这句话在云子脑海里反复地响。像钟声,却又不是钟声那种沉闷悠远的回响;更像石子在井壁上来回弹跳,撞一下,沉一下,再撞一下,一圈一圈地往下落,始终落不到底。她想起婉柔说这句话时的样子——脸色白得像纸,嘴唇干裂起皮,眼睛半睁半闭的,却还是努力看着她。病到那种地步,连说一句话都要攒半天力气,却还要把那句话说完。说完了,又用最后那点力气拉住她的手腕。

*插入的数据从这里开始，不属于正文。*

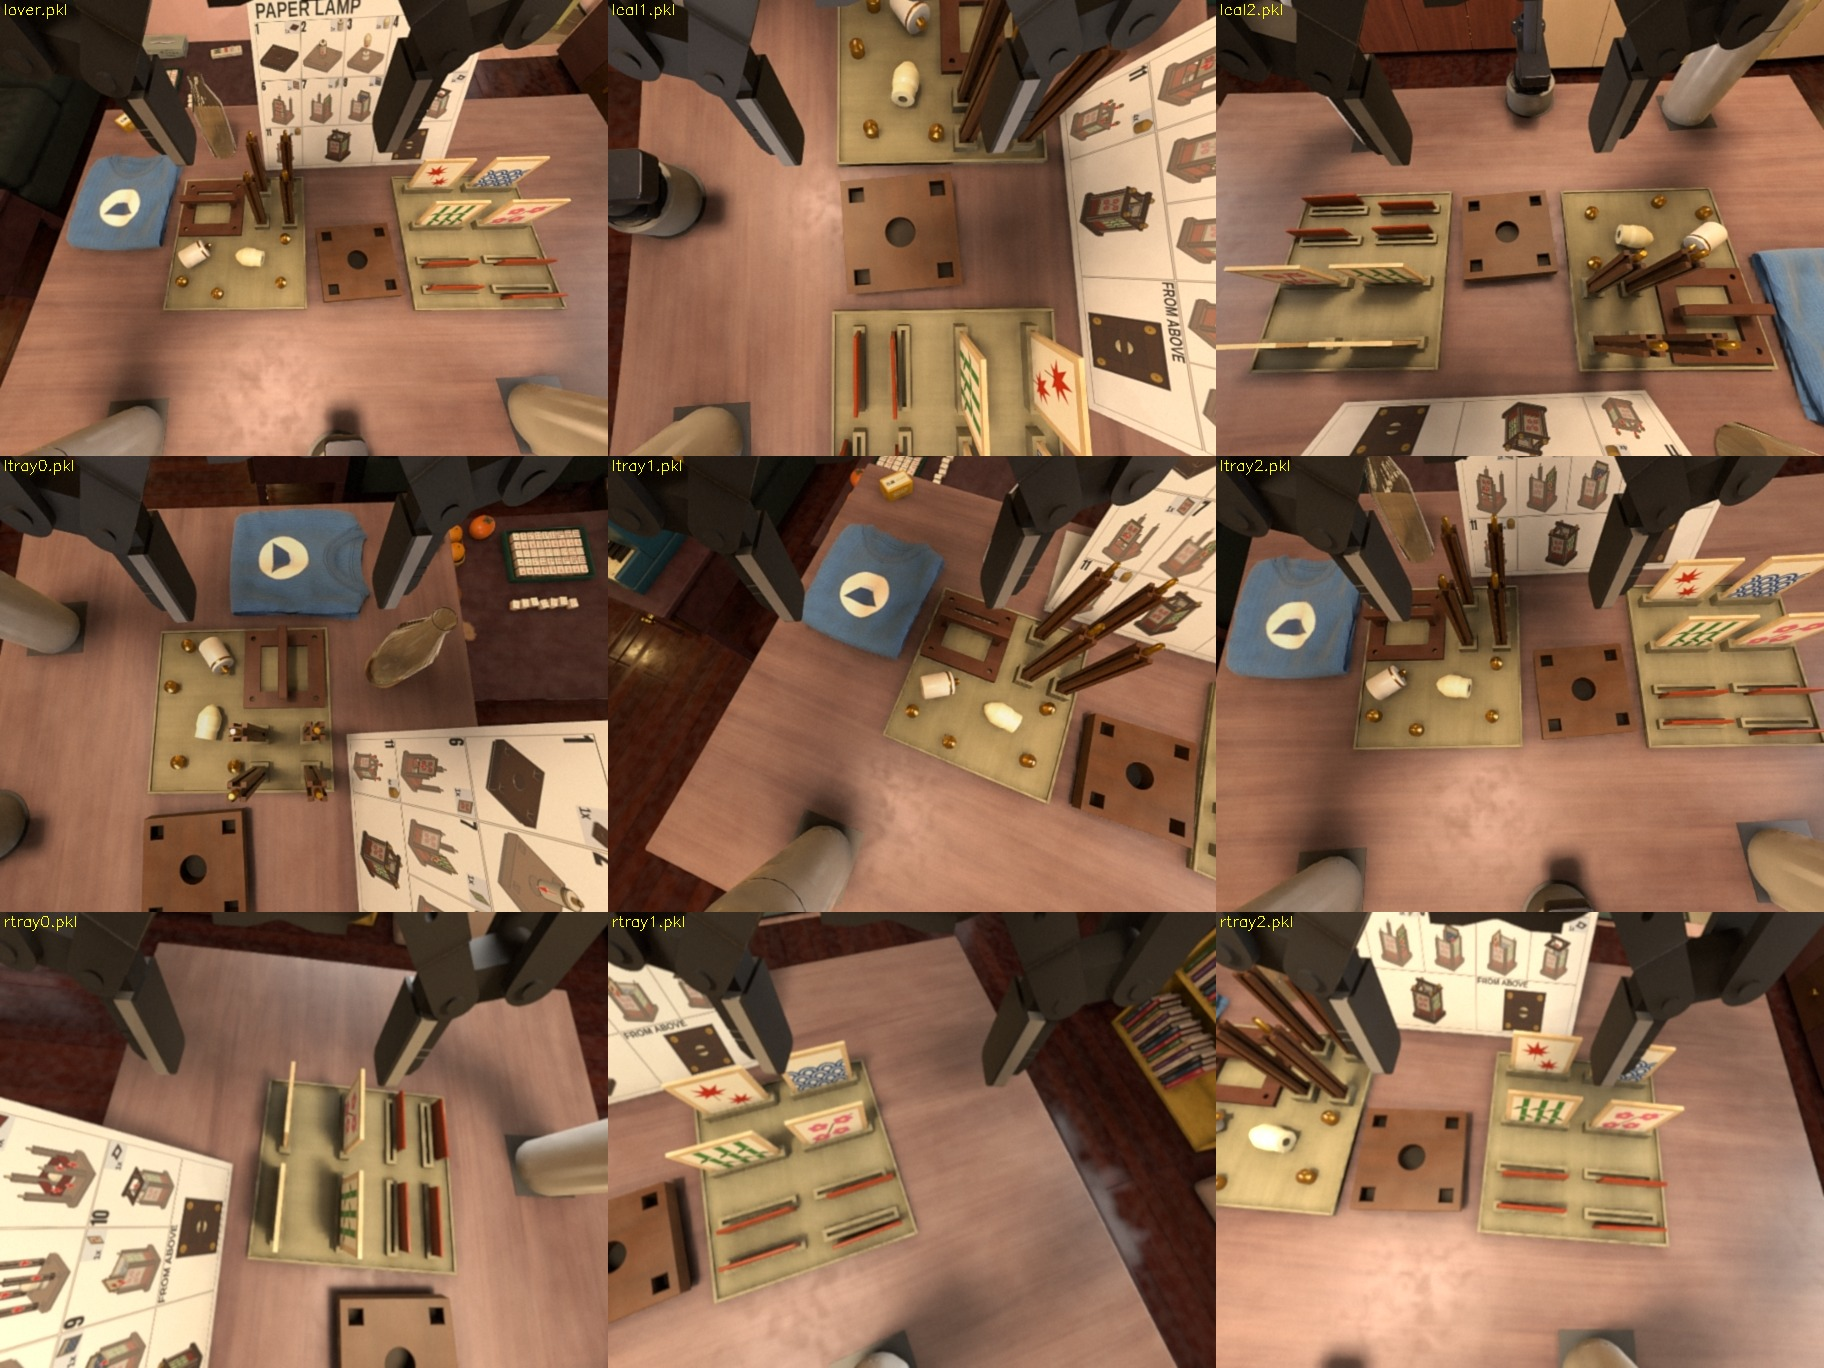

那句“我一直把你当姐姐”像一根针,深深地扎进云子的皮肉里。她使劲想把它拔出来,可那根针像是生了倒钩的,扯不动,每动一下就牵连着更大的一片肉跟着疼。她坐在那里,把脸埋进掌心里,肩膀微微发抖。没有哭声,只是发抖,像是有什么东西在她身体里面裂开了一条缝,寒气顺着缝隙灌进来,灌满之后又无声地封住了。
她想起很多事情。想起婉柔把她从悬崖边拉上来时那双满是血痕的手,想起婉柔在帅府里把一碟枣子递给她时的眼神,想起婉柔蹲在医棚里给伤兵换药时被血水泡得发白的手指。那些画面在她脑子里转着,停不下来,像走马灯一样转着。
“六小姐,”她把脸埋在掌心里,声音闷闷的,“您知不知道,我是来害您的。”
这句话说出口的时候,她自己也愣了一下,她甚至不知道自己是什么时候开口的。房间里没有人回应她,只有她自己的声音在贴着墙面撞了一下,又散了,被风吹灭,溶进夜色里。她没有哭。她只是坐在那里,把脸埋在掌心里,像是要把自己藏起来。窗外的夜风贴着地面穿过去,吹得窗纸轻轻鼓动,像是有什么东西在外面呼着气。她听见风穿过枯枝的声音,听见远处城墙上巡夜士兵换岗的脚步声,听见自己的心跳在胸腔里一下一下地撞。
她最后还是把那只牛皮纸袋捡起来,叠好,放进箱底最深处,压在几件旧衣裳下面。关箱盖的时候她的手指多停了一会儿,指尖贴着木箱粗糙的边沿,像是在确认什么。过了一会儿她收回手,关上箱子,站起来走到窗前,把窗户推开一道缝。冷风灌进来,吹得她打了个寒颤,她没有关上,只是在窗边站着,看着窗外沉沉的夜色。
夜色很厚,像一匹被反复浸染过的旧布,风穿过去的时候发出低低的呜咽声。她不知道婉柔还能撑多久,也不知道自己还能撑多久。她只记得那句话——“我一直把你当姐姐”——还在她脑子里响着,像是永远都不会停下来。